A year earlier, Dimon said parts of his bank’s business had “fallen off a cliff” in China, where the stock market has struggled with years of lacklustre performance, though supportive measures in September boosted prices.
Marks has made his name over the past five decades by diving into markets — among them high-yield bonds, distressed debt and China — when others were unwilling to do so.
At a time when others described it as “uninvestable”, Marks told the Financial Times in 2022 that he got comfortable with investing in China after years of high-level discussions with authorities and assurances that the rule of law would be upheld.

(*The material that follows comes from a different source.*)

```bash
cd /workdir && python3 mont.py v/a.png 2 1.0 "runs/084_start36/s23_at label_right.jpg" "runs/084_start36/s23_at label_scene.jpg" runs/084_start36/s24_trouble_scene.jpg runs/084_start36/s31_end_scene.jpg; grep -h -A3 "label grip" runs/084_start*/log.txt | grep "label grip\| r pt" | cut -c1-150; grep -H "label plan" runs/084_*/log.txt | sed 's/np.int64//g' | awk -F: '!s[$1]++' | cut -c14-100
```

Three years ago, Oaktree seized Evergrande’s “Project Castle” property development in northern Hong Kong shortly after the world’s most-indebted developer imploded.
Los Angeles-based Oaktree, one of the oldest specialists in chasing companies for unpaid debts, was co-founded by Marks in 1995 and since then has grown to manage more than $203bn in assets.
Earlier this month, Marks told the FT that global investors were starting to “question whether US exceptionalism is a little less exceptional”, but added that there were doubts as to whether markets in Europe and Asia offered a meaningful alternative. “Europe still has sclerotic growth and a very high level of regulation, and China is still complicated,” he said. “Where else can large amounts of capital be deployed?”
“The proof of the pudding is in the tasting,” he said at the end of the Lujiazui panel. “People will gain confidence if markets perform for them, not based on promises but based on performance.”